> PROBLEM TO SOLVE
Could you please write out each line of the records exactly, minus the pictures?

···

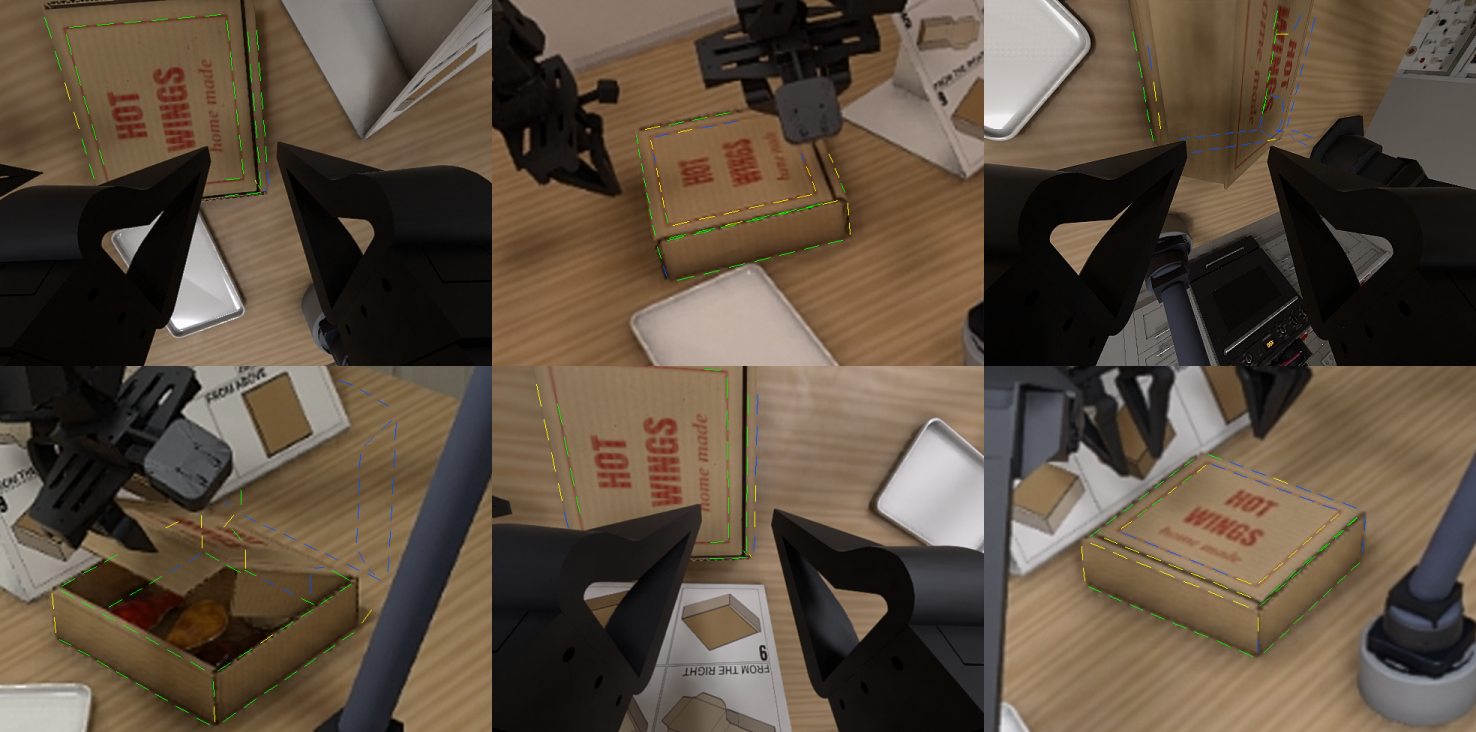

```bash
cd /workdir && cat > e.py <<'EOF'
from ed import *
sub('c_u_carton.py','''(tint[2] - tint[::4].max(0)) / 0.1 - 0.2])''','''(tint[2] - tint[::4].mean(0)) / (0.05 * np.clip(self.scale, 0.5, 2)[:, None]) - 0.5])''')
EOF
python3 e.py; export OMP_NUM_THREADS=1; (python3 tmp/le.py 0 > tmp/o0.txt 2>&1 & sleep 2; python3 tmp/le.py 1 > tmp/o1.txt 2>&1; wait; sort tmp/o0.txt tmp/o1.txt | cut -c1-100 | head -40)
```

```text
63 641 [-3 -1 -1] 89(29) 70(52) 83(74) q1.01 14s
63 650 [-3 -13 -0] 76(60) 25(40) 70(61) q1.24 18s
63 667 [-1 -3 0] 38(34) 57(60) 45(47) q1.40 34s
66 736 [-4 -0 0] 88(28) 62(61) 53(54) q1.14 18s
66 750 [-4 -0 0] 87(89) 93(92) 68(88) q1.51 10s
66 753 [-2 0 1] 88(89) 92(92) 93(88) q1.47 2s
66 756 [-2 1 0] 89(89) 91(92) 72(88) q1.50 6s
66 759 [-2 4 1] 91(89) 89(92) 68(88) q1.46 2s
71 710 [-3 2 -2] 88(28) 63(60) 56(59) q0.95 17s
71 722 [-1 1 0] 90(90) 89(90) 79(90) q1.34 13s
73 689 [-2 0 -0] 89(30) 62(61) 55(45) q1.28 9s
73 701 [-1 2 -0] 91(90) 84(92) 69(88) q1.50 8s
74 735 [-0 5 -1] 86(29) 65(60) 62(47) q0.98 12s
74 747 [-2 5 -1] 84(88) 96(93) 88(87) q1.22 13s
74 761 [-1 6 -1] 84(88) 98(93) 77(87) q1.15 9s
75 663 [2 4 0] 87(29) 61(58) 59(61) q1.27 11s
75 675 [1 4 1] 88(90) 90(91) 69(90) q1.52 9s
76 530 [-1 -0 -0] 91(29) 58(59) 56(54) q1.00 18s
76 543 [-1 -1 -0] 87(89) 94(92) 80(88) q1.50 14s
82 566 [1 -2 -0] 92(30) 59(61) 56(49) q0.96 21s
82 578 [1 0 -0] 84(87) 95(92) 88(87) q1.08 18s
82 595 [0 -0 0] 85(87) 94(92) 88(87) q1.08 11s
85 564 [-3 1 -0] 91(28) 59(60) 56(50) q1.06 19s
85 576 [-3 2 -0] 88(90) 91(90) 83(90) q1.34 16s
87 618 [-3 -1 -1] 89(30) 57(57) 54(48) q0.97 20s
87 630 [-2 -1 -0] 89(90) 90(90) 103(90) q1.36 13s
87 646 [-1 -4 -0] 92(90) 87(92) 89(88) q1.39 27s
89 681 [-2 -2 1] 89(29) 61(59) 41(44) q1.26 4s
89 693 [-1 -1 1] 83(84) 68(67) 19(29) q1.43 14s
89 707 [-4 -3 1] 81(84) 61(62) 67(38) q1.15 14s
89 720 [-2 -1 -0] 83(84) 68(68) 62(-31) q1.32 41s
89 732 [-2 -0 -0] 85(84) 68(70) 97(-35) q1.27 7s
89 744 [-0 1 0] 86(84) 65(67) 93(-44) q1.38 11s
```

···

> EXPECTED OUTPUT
```bash
cd /workdir && cat > e.py <<'EOF'
from ed import *
sub('c_u_carton.py','''(tint[2] - tint[::4].max(0)) / 0.1 - 0.2])''','''(tint[2] - tint[::4].mean(0)) / (0.05 * np.clip(self.scale, 0.5, 2)[:, None]) - 0.5])''')
EOF
python3 e.py; export OMP_NUM_THREADS=1; (python3 tmp/le.py 0 > tmp/o0.txt 2>&1 & sleep 2; python3 tmp/le.py 1 > tmp/o1.txt 2>&1; wait; sort tmp/o0.txt tmp/o1.txt | cut -c1-100 | head -40)
```

```text
63 641 [-3 -1 -1] 89(29) 70(52) 83(74) q1.01 14s
63 650 [-3 -13 -0] 76(60) 25(40) 70(61) q1.24 18s
63 667 [-1 -3 0] 38(34) 57(60) 45(47) q1.40 34s
66 736 [-4 -0 0] 88(28) 62(61) 53(54) q1.14 18s
66 750 [-4 -0 0] 87(89) 93(92) 68(88) q1.51 10s
66 753 [-2 0 1] 88(89) 92(92) 93(88) q1.47 2s
66 756 [-2 1 0] 89(89) 91(92) 72(88) q1.50 6s
66 759 [-2 4 1] 91(89) 89(92) 68(88) q1.46 2s
71 710 [-3 2 -2] 88(28) 63(60) 56(59) q0.95 17s
71 722 [-1 1 0] 90(90) 89(90) 79(90) q1.34 13s
73 689 [-2 0 -0] 89(30) 62(61) 55(45) q1.28 9s
73 701 [-1 2 -0] 91(90) 84(92) 69(88) q1.50 8s
74 735 [-0 5 -1] 86(29) 65(60) 62(47) q0.98 12s
74 747 [-2 5 -1] 84(88) 96(93) 88(87) q1.22 13s
74 761 [-1 6 -1] 84(88) 98(93) 77(87) q1.15 9s
75 663 [2 4 0] 87(29) 61(58) 59(61) q1.27 11s
75 675 [1 4 1] 88(90) 90(91) 69(90) q1.52 9s
76 530 [-1 -0 -0] 91(29) 58(59) 56(54) q1.00 18s
76 543 [-1 -1 -0] 87(89) 94(92) 80(88) q1.50 14s
82 566 [1 -2 -0] 92(30) 59(61) 56(49) q0.96 21s
82 578 [1 0 -0] 84(87) 95(92) 88(87) q1.08 18s
82 595 [0 -0 0] 85(87) 94(92) 88(87) q1.08 11s
85 564 [-3 1 -0] 91(28) 59(60) 56(50) q1.06 19s
85 576 [-3 2 -0] 88(90) 91(90) 83(90) q1.34 16s
87 618 [-3 -1 -1] 89(30) 57(57) 54(48) q0.97 20s
87 630 [-2 -1 -0] 89(90) 90(90) 103(90) q1.36 13s
87 646 [-1 -4 -0] 92(90) 87(92) 89(88) q1.39 27s
89 681 [-2 -2 1] 89(29) 61(59) 41(44) q1.26 4s
89 693 [-1 -1 1] 83(84) 68(67) 19(29) q1.43 14s
89 707 [-4 -3 1] 81(84) 61(62) 67(38) q1.15 14s
89 720 [-2 -1 -0] 83(84) 68(68) 62(-31) q1.32 41s
89 732 [-2 -0 -0] 85(84) 68(70) 97(-35) q1.27 7s
89 744 [-0 1 0] 86(84) 65(67) 93(-44) q1.38 11s
```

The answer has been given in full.